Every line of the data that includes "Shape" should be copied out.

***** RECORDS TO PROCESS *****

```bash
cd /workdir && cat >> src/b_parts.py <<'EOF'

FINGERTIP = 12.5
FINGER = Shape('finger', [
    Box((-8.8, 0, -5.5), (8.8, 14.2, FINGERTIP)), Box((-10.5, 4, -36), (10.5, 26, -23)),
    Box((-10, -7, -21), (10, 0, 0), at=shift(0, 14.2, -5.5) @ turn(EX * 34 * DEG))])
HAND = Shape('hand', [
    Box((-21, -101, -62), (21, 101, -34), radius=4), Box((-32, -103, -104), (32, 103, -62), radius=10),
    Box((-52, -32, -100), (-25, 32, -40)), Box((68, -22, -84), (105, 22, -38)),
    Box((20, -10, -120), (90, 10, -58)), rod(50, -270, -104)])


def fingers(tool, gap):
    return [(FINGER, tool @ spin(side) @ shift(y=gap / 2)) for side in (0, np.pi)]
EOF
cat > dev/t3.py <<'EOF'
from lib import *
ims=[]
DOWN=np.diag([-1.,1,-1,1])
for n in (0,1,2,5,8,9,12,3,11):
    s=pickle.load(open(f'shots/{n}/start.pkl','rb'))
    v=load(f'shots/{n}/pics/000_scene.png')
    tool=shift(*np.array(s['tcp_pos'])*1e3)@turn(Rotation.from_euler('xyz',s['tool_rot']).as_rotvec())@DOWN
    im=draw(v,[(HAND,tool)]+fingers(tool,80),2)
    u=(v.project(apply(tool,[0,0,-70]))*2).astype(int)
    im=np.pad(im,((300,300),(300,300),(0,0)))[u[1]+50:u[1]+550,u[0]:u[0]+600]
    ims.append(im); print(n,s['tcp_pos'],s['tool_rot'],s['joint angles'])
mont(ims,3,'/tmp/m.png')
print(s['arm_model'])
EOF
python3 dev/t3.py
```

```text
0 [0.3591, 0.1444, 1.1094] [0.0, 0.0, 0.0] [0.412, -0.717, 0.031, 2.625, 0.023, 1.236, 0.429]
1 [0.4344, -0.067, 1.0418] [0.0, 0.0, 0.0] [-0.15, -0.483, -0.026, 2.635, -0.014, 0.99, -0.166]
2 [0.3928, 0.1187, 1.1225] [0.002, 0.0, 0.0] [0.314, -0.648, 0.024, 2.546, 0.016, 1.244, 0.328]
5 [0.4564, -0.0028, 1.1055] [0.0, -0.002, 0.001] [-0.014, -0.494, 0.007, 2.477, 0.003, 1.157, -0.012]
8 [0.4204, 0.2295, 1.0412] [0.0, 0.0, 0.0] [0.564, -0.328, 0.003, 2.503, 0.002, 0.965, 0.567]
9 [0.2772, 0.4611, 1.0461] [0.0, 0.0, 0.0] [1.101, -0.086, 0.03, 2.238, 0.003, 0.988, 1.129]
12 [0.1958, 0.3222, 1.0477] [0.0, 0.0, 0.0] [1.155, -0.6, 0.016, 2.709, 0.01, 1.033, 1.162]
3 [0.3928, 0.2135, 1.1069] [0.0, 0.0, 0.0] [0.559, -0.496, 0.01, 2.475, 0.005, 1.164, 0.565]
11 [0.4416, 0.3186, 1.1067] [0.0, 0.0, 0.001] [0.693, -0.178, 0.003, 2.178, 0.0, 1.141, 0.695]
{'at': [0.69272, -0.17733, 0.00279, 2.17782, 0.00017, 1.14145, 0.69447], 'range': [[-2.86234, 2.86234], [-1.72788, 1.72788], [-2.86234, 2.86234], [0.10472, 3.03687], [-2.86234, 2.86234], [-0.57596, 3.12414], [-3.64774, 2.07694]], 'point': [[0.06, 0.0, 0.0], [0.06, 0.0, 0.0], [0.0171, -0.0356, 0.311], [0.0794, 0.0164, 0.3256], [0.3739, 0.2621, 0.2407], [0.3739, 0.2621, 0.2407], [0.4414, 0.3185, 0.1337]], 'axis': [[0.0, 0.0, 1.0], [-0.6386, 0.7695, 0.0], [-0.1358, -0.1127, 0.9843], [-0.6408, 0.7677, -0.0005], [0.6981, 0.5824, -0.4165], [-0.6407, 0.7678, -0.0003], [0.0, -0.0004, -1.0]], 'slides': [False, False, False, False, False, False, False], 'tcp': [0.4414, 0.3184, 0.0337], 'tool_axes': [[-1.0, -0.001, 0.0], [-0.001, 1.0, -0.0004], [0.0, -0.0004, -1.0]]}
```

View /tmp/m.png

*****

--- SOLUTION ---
FINGER = Shape('finger', [
HAND = Shape('hand', [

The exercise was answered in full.